Pakistan's advisor on national security and foreign affairs, Sartaj Aziz, told reporters in Islamabad late on Saturday, "It [India's polio ban] is unfortunate. I think it is an overreaction because people traveling from Afghanistan [to India] face no such restrictions."

He added that Pakistan was strengthening its anti-polio drive so the disease did not become "a pretext" for denying visas to Pakistanis.

Indian officials, however, insist that the new policy is applicable to travelers not just from Pakistan but all countries where polio is endemic or where victims are reported.

The ban, many believe, will make cross-border travel difficult for hundreds of thousands of Pakistanis who have families in India.

Pakistan's polio immunization efforts have suffered critical setbacks in recent years. Islamist militants linked to the al-Qaida terror network in insurgency-hit northwestern tribal areas have banned national vaccination drive on suspicions the American CIA is using it to gather information.
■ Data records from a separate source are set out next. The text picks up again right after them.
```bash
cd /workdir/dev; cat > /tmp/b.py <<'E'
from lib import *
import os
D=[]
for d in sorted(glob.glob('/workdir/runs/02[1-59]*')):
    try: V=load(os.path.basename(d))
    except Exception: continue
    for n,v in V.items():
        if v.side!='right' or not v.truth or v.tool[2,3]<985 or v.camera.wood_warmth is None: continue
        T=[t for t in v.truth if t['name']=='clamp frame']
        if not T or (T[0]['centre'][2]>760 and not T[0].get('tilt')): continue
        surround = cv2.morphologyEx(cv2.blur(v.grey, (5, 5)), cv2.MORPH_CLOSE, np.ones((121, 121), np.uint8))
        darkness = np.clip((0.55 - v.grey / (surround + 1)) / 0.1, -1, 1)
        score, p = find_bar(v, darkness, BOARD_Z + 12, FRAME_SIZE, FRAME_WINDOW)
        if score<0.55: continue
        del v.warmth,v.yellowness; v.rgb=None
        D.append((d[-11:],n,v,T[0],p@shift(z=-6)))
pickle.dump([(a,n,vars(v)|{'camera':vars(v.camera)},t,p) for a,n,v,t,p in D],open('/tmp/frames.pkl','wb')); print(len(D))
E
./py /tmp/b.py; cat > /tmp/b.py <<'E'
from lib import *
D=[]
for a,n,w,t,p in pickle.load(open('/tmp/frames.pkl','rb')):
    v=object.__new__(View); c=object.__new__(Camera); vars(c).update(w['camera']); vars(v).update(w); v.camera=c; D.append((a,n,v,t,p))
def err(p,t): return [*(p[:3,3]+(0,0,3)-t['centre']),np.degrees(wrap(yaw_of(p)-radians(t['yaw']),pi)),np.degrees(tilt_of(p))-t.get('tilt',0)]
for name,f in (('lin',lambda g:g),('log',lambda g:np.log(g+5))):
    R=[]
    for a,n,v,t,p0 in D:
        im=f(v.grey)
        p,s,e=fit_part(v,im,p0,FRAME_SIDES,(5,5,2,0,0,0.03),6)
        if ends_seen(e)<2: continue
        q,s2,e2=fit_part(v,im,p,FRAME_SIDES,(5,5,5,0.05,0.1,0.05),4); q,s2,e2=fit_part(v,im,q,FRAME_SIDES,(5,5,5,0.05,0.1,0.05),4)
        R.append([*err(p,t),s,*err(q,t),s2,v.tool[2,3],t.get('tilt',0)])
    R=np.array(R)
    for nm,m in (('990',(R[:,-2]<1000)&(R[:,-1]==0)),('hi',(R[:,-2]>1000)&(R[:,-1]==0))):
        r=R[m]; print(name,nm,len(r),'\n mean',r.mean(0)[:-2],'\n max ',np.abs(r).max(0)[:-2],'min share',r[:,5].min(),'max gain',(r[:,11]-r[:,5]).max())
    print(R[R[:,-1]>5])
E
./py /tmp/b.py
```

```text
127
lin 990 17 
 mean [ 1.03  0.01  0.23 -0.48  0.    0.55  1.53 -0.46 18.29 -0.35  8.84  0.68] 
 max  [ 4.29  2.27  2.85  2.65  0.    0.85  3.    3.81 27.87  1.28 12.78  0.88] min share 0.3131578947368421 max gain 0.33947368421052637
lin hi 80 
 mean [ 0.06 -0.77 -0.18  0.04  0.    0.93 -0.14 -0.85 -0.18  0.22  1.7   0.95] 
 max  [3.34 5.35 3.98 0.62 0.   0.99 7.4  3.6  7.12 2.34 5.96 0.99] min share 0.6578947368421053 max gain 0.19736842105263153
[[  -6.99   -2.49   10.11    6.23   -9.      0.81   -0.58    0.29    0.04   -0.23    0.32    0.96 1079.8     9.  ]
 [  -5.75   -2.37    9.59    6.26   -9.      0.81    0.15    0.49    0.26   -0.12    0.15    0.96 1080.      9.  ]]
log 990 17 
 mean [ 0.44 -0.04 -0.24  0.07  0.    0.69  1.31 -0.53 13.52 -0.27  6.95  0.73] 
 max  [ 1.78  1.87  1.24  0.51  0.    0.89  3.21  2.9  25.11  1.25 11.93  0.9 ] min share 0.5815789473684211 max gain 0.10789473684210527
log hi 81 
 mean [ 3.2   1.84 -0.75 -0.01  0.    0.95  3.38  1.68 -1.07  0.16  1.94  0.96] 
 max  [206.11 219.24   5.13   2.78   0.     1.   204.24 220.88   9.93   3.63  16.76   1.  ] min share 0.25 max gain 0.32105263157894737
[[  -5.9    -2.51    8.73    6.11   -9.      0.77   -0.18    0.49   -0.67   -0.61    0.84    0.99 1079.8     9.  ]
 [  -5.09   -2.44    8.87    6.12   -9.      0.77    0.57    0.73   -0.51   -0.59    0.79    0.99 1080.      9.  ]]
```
In addition, attacks elsewhere in the country on polio teams have left some members of vaccination teams and security personal escorting them dead. The suspicions about the anti-polio drive and the deadly attacks are cited as primary reasons for a surge in polio cases in Pakistan.

World Health Organization recorded 72 cases so far this year in Pakistan compared to 58 in 2012. The WHO confirmed last month that an outbreak of polio in war-hit Syria that affected more than dozen children was linked to a strain of the virus from Pakistan.